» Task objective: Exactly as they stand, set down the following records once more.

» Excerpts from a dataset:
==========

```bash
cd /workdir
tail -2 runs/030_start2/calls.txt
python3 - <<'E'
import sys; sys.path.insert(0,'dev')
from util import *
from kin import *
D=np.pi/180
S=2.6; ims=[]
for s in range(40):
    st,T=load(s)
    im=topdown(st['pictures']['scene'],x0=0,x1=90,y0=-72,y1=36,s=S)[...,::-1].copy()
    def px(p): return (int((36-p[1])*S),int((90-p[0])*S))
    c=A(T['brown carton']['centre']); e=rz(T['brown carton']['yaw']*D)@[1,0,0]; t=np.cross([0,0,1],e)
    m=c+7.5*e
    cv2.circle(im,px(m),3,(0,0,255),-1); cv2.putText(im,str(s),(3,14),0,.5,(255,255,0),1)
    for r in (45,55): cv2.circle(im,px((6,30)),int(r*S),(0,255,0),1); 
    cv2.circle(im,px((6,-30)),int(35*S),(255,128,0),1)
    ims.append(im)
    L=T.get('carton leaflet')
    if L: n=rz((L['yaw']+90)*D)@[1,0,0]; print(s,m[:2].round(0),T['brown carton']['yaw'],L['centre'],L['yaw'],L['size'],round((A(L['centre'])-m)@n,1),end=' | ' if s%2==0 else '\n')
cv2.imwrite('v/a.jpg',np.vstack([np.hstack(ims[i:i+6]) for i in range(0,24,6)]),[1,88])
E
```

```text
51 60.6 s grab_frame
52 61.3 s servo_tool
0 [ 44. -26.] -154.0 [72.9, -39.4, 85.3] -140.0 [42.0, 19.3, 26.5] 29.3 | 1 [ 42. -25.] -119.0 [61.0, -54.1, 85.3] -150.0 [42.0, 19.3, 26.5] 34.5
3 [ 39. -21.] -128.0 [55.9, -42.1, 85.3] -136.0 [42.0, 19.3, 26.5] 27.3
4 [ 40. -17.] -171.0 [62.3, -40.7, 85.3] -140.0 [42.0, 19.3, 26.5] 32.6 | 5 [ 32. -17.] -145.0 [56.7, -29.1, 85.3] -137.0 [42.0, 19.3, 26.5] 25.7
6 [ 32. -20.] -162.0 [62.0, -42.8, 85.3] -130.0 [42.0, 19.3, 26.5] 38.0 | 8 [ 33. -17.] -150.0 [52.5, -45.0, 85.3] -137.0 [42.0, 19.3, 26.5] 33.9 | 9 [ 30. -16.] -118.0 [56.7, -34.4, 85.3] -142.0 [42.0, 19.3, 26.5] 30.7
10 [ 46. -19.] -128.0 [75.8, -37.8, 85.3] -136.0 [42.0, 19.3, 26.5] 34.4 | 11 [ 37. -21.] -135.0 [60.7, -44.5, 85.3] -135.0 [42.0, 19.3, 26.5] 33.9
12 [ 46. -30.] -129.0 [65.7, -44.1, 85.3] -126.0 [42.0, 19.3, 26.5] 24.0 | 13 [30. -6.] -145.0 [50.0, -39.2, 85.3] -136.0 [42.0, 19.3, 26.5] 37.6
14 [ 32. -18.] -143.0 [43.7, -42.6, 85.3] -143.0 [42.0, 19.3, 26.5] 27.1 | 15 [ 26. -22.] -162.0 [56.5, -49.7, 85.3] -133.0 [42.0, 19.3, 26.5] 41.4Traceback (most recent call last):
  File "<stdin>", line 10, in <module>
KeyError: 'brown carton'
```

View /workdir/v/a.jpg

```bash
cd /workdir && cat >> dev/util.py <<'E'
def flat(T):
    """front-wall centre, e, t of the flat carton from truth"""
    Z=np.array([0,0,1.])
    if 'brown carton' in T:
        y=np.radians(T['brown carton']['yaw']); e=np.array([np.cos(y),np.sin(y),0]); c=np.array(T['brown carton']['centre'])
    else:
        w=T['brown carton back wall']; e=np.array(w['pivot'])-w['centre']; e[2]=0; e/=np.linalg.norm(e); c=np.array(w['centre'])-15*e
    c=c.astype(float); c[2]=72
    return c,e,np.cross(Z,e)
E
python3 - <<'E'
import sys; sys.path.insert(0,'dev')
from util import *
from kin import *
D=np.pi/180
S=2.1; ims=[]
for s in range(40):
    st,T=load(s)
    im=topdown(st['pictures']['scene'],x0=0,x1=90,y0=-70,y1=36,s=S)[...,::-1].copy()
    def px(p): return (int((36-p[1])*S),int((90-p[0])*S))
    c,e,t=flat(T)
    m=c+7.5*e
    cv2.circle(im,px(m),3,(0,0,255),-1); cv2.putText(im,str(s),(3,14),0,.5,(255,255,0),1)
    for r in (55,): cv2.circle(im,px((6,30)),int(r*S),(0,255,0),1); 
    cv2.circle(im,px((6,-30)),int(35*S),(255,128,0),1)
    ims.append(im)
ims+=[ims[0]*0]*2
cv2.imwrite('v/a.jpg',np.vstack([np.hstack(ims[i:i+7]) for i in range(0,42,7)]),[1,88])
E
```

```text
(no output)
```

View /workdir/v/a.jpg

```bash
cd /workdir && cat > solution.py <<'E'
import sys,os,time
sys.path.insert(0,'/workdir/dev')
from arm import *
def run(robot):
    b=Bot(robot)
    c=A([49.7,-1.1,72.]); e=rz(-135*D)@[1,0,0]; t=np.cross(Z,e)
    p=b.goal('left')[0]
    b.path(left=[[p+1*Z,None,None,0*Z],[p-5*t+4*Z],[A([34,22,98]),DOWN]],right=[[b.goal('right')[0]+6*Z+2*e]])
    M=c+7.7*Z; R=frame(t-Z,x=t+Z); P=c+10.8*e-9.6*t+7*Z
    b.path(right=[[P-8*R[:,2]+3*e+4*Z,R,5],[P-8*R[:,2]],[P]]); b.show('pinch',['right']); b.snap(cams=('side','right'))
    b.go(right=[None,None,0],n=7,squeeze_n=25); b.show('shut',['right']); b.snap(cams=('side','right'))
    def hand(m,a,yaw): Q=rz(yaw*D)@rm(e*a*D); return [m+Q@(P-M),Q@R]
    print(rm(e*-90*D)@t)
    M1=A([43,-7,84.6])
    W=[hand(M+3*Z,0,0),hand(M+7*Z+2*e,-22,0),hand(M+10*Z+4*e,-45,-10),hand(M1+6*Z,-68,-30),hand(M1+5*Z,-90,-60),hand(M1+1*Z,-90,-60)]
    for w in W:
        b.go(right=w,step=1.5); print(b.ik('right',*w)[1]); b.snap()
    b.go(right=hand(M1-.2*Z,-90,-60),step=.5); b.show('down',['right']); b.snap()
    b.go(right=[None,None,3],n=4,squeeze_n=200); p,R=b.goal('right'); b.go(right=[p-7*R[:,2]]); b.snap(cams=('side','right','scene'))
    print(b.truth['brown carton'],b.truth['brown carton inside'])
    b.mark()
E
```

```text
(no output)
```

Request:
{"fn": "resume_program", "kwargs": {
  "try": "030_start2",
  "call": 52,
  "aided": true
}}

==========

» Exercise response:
```bash
cd /workdir
tail -2 runs/030_start2/calls.txt
python3 - <<'E'
import sys; sys.path.insert(0,'dev')
from util import *
from kin import *
D=np.pi/180
S=2.6; ims=[]
for s in range(40):
    st,T=load(s)
    im=topdown(st['pictures']['scene'],x0=0,x1=90,y0=-72,y1=36,s=S)[...,::-1].copy()
    def px(p): return (int((36-p[1])*S),int((90-p[0])*S))
    c=A(T['brown carton']['centre']); e=rz(T['brown carton']['yaw']*D)@[1,0,0]; t=np.cross([0,0,1],e)
    m=c+7.5*e
    cv2.circle(im,px(m),3,(0,0,255),-1); cv2.putText(im,str(s),(3,14),0,.5,(255,255,0),1)
    for r in (45,55): cv2.circle(im,px((6,30)),int(r*S),(0,255,0),1); 
    cv2.circle(im,px((6,-30)),int(35*S),(255,128,0),1)
    ims.append(im)
    L=T.get('carton leaflet')
    if L: n=rz((L['yaw']+90)*D)@[1,0,0]; print(s,m[:2].round(0),T['brown carton']['yaw'],L['centre'],L['yaw'],L['size'],round((A(L['centre'])-m)@n,1),end=' | ' if s%2==0 else '\n')
cv2.imwrite('v/a.jpg',np.vstack([np.hstack(ims[i:i+6]) for i in range(0,24,6)]),[1,88])
E
```

```text
51 60.6 s grab_frame
52 61.3 s servo_tool
0 [ 44. -26.] -154.0 [72.9, -39.4, 85.3] -140.0 [42.0, 19.3, 26.5] 29.3 | 1 [ 42. -25.] -119.0 [61.0, -54.1, 85.3] -150.0 [42.0, 19.3, 26.5] 34.5
3 [ 39. -21.] -128.0 [55.9, -42.1, 85.3] -136.0 [42.0, 19.3, 26.5] 27.3
4 [ 40. -17.] -171.0 [62.3, -40.7, 85.3] -140.0 [42.0, 19.3, 26.5] 32.6 | 5 [ 32. -17.] -145.0 [56.7, -29.1, 85.3] -137.0 [42.0, 19.3, 26.5] 25.7
6 [ 32. -20.] -162.0 [62.0, -42.8, 85.3] -130.0 [42.0, 19.3, 26.5] 38.0 | 8 [ 33. -17.] -150.0 [52.5, -45.0, 85.3] -137.0 [42.0, 19.3, 26.5] 33.9 | 9 [ 30. -16.] -118.0 [56.7, -34.4, 85.3] -142.0 [42.0, 19.3, 26.5] 30.7
10 [ 46. -19.] -128.0 [75.8, -37.8, 85.3] -136.0 [42.0, 19.3, 26.5] 34.4 | 11 [ 37. -21.] -135.0 [60.7, -44.5, 85.3] -135.0 [42.0, 19.3, 26.5] 33.9
12 [ 46. -30.] -129.0 [65.7, -44.1, 85.3] -126.0 [42.0, 19.3, 26.5] 24.0 | 13 [30. -6.] -145.0 [50.0, -39.2, 85.3] -136.0 [42.0, 19.3, 26.5] 37.6
14 [ 32. -18.] -143.0 [43.7, -42.6, 85.3] -143.0 [42.0, 19.3, 26.5] 27.1 | 15 [ 26. -22.] -162.0 [56.5, -49.7, 85.3] -133.0 [42.0, 19.3, 26.5] 41.4Traceback (most recent call last):
  File "<stdin>", line 10, in <module>
KeyError: 'brown carton'
```

View /workdir/v/a.jpg

```bash
cd /workdir && cat >> dev/util.py <<'E'
def flat(T):
    """front-wall centre, e, t of the flat carton from truth"""
    Z=np.array([0,0,1.])
    if 'brown carton' in T:
        y=np.radians(T['brown carton']['yaw']); e=np.array([np.cos(y),np.sin(y),0]); c=np.array(T['brown carton']['centre'])
    else:
        w=T['brown carton back wall']; e=np.array(w['pivot'])-w['centre']; e[2]=0; e/=np.linalg.norm(e); c=np.array(w['centre'])-15*e
    c=c.astype(float); c[2]=72
    return c,e,np.cross(Z,e)
E
python3 - <<'E'
import sys; sys.path.insert(0,'dev')
from util import *
from kin import *
D=np.pi/180
S=2.1; ims=[]
for s in range(40):
    st,T=load(s)
    im=topdown(st['pictures']['scene'],x0=0,x1=90,y0=-70,y1=36,s=S)[...,::-1].copy()
    def px(p): return (int((36-p[1])*S),int((90-p[0])*S))
    c,e,t=flat(T)
    m=c+7.5*e
    cv2.circle(im,px(m),3,(0,0,255),-1); cv2.putText(im,str(s),(3,14),0,.5,(255,255,0),1)
    for r in (55,): cv2.circle(im,px((6,30)),int(r*S),(0,255,0),1); 
    cv2.circle(im,px((6,-30)),int(35*S),(255,128,0),1)
    ims.append(im)
ims+=[ims[0]*0]*2
cv2.imwrite('v/a.jpg',np.vstack([np.hstack(ims[i:i+7]) for i in range(0,42,7)]),[1,88])
E
```

```text
(no output)
```

View /workdir/v/a.jpg

```bash
cd /workdir && cat > solution.py <<'E'
import sys,os,time
sys.path.insert(0,'/workdir/dev')
from arm import *
def run(robot):
    b=Bot(robot)
    c=A([49.7,-1.1,72.]); e=rz(-135*D)@[1,0,0]; t=np.cross(Z,e)
    p=b.goal('left')[0]
    b.path(left=[[p+1*Z,None,None,0*Z],[p-5*t+4*Z],[A([34,22,98]),DOWN]],right=[[b.goal('right')[0]+6*Z+2*e]])
    M=c+7.7*Z; R=frame(t-Z,x=t+Z); P=c+10.8*e-9.6*t+7*Z
    b.path(right=[[P-8*R[:,2]+3*e+4*Z,R,5],[P-8*R[:,2]],[P]]); b.show('pinch',['right']); b.snap(cams=('side','right'))
    b.go(right=[None,None,0],n=7,squeeze_n=25); b.show('shut',['right']); b.snap(cams=('side','right'))
    def hand(m,a,yaw): Q=rz(yaw*D)@rm(e*a*D); return [m+Q@(P-M),Q@R]
    print(rm(e*-90*D)@t)
    M1=A([43,-7,84.6])
    W=[hand(M+3*Z,0,0),hand(M+7*Z+2*e,-22,0),hand(M+10*Z+4*e,-45,-10),hand(M1+6*Z,-68,-30),hand(M1+5*Z,-90,-60),hand(M1+1*Z,-90,-60)]
    for w in W:
        b.go(right=w,step=1.5); print(b.ik('right',*w)[1]); b.snap()
    b.go(right=hand(M1-.2*Z,-90,-60),step=.5); b.show('down',['right']); b.snap()
    b.go(right=[None,None,3],n=4,squeeze_n=200); p,R=b.goal('right'); b.go(right=[p-7*R[:,2]]); b.snap(cams=('side','right','scene'))
    print(b.truth['brown carton'],b.truth['brown carton inside'])
    b.mark()
E
```

```text
(no output)
```

Request:
{"fn": "resume_program", "kwargs": {
  "try": "030_start2",
  "call": 52,
  "aided": true
}}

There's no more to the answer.